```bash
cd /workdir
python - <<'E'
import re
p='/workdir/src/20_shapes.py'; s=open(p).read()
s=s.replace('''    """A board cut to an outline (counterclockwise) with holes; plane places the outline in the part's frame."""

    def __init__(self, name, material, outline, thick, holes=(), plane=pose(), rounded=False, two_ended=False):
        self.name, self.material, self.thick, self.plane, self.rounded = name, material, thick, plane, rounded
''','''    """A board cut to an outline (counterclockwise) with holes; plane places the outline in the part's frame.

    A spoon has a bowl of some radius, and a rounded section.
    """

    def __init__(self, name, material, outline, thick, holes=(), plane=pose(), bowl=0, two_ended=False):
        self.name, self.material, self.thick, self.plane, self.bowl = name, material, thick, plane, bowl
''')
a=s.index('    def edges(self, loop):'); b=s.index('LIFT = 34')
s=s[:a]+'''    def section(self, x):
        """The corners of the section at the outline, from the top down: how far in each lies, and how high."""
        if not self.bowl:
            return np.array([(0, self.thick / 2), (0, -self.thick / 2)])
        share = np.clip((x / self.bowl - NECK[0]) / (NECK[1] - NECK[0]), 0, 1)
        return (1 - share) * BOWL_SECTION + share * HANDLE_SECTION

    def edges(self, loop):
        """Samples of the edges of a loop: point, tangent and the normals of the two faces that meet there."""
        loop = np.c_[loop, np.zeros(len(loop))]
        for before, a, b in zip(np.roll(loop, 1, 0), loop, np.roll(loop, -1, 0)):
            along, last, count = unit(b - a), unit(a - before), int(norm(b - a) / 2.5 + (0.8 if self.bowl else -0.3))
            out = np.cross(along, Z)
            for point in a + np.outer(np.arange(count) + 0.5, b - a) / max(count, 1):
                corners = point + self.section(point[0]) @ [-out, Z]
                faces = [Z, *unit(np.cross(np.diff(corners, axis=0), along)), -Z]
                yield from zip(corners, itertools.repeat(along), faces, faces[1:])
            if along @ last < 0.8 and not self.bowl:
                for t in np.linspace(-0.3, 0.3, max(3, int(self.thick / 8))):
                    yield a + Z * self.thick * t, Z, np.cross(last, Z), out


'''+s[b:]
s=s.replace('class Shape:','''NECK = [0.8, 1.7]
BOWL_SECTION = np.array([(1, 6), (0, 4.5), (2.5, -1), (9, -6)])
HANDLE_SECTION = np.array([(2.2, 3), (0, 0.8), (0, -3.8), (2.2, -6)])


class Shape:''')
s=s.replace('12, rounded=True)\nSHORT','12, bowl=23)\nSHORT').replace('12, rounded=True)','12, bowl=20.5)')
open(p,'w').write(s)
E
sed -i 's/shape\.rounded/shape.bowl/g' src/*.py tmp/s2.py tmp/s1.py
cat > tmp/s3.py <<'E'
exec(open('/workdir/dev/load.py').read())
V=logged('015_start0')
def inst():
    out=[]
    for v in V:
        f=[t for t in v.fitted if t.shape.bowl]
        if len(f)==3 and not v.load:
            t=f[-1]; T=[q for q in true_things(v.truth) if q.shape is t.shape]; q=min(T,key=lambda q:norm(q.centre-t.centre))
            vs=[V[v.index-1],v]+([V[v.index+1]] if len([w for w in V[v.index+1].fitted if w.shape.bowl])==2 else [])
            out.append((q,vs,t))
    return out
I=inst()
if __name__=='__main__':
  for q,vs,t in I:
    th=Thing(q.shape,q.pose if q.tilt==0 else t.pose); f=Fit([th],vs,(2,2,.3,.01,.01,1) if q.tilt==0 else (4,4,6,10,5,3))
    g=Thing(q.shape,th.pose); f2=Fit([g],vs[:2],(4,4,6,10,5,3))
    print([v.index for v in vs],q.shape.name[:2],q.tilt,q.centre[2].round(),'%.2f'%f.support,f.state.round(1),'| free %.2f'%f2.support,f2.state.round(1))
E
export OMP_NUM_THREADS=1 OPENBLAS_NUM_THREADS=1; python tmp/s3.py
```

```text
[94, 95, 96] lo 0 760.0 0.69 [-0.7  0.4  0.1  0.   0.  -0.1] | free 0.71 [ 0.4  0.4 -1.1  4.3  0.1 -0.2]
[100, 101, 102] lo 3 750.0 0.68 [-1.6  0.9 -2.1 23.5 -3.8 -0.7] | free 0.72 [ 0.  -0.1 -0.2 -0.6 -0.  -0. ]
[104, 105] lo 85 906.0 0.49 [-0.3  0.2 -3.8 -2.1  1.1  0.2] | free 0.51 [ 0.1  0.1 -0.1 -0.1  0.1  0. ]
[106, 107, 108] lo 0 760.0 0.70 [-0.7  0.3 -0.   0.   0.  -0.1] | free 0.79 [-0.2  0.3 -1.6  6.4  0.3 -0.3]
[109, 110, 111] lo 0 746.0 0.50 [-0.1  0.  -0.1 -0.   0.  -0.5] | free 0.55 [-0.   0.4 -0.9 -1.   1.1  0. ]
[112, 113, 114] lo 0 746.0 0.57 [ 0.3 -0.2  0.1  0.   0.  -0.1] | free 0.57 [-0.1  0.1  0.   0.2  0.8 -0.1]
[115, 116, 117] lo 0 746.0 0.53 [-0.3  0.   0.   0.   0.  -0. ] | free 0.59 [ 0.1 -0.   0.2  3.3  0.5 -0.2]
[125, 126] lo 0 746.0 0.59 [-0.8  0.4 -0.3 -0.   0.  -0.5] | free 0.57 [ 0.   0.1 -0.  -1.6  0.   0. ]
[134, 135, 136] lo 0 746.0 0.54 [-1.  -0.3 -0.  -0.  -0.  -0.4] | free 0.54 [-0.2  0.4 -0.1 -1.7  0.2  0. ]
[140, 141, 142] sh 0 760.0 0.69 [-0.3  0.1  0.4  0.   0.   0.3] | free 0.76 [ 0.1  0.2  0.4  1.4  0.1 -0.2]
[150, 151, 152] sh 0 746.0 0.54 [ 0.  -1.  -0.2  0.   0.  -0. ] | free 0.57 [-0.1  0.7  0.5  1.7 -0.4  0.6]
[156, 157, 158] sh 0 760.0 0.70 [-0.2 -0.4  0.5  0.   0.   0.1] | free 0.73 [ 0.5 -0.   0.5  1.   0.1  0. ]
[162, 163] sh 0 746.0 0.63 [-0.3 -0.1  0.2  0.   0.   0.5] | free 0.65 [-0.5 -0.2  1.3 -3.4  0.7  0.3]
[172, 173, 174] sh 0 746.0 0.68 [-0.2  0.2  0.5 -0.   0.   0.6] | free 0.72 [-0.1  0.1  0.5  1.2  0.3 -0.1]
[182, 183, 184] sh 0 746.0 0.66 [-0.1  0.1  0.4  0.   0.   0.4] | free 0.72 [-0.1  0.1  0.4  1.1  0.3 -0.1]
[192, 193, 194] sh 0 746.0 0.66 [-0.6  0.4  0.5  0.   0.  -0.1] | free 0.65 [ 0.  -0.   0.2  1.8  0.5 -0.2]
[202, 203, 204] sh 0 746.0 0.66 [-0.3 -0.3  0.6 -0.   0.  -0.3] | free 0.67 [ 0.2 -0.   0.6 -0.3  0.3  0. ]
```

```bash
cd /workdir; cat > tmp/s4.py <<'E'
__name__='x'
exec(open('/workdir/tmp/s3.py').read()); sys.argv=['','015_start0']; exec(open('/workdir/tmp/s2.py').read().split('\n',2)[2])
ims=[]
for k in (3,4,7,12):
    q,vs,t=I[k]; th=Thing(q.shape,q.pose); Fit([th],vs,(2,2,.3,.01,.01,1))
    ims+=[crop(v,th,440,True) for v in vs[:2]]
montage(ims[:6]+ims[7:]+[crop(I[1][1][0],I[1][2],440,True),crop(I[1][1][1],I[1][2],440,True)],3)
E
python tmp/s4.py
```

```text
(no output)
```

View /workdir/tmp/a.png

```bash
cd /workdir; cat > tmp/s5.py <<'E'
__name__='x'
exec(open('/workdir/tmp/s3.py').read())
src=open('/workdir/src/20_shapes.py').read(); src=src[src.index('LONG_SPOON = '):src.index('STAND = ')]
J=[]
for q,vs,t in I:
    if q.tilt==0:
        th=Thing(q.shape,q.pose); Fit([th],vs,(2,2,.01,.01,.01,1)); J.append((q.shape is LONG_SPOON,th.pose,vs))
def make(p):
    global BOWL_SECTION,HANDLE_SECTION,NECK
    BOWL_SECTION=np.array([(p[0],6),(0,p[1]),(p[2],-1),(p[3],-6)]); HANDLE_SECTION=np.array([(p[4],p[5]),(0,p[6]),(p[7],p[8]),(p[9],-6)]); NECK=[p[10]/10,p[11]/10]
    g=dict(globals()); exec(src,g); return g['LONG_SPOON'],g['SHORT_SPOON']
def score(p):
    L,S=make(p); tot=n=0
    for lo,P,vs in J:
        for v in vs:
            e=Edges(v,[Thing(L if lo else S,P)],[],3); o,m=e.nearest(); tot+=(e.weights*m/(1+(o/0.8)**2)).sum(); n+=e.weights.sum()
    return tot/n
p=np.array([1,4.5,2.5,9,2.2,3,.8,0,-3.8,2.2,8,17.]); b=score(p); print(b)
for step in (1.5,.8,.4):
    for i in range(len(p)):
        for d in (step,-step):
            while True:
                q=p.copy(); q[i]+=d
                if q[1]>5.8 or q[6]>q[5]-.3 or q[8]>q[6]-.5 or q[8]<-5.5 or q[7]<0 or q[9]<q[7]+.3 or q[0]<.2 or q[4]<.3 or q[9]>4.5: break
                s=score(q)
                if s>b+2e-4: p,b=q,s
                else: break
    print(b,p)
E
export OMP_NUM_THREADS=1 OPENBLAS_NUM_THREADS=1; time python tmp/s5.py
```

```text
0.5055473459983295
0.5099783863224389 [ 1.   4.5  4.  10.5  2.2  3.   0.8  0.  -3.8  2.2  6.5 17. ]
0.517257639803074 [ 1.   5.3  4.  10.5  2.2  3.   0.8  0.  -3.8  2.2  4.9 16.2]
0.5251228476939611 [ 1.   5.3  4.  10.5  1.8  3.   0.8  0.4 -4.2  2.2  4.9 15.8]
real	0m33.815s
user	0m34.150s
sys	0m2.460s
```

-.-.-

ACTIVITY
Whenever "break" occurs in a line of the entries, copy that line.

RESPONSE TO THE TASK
                if q[1]>5.8 or q[6]>q[5]-.3 or q[8]>q[6]-.5 or q[8]<-5.5 or q[7]<0 or q[9]<q[7]+.3 or q[0]<.2 or q[4]<.3 or q[9]>4.5: break
                else: break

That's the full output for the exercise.